Until 1813 these mountains were believed to be an insummountable barrier between the coast and the interior. In 1813 were crossed and shortly afterwards a road was built by convict labor right across the mountains and opened up the interior to colonization.


Three Sisters, Blue Mountains, Australia image

The Three Sisters, Katoomba, Blue Mountains, NSW, Australia


In 1868 a railway line was completed from Sydney to Katoomba, the largest Blue Mountains town. Sydneysiders were quick to recognize the great attractions of the area (for example, the stunning views and the clean air) and flocked to holiday and health resorts that were built in the mountain towns such as Katoomba, Medlow Bath and Wentworth Falls. Some of these 19th century resorts (such as the Carrington Hotel, Katoomba and the Hydro Majestic Hotel, Medlow Bath) still exist and welcome visitors.

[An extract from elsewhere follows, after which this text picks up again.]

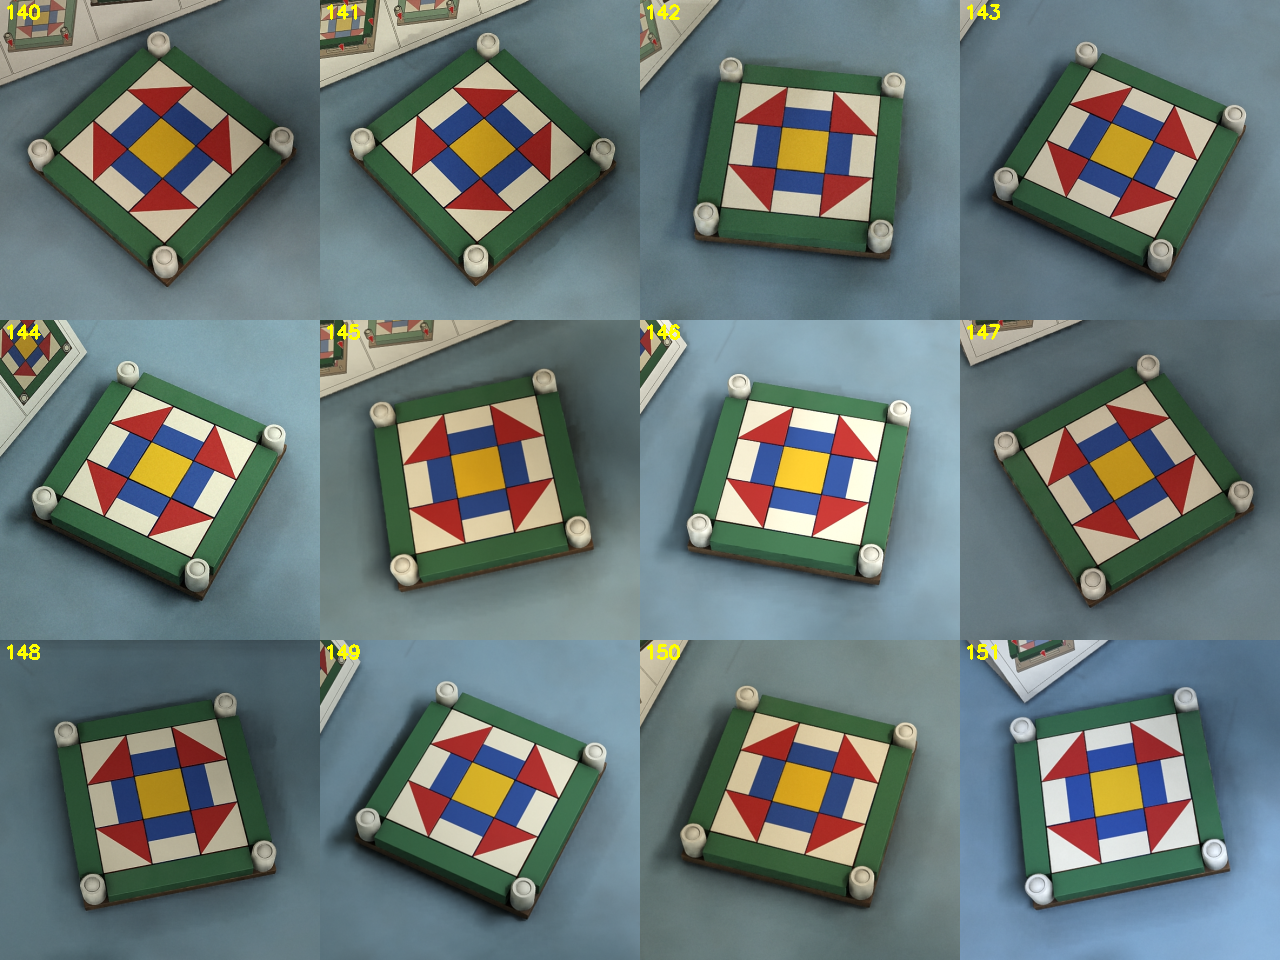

The Blue Mountains National Park was proclaimed and in 2000 the Blue Mountains were listed by UNESCO as a World Heritage Site.

Thousands of bushwalkers, hikers, mountain climbers, abseilers and general nature lovers visit towns in the Blue Mountains National Park such as Katoomba, Leura, Medlow Bath, Blackheath, and Mt Victoria. From these towns they can, for example, go on short or long bushwalks in the surrounding pristine forests.

Many day tripper tourists just visit the Blue Mountains to visit Katoomba and its natural wonders, the Three Sisters, Echo Point, The Giants Stairway, and the Jamieson Valley.

For the person with more time, other parts of the Blue Mountains are definitely worth visiting, such as Springwood and Glenbrook in the middle and lower areas of the mountains.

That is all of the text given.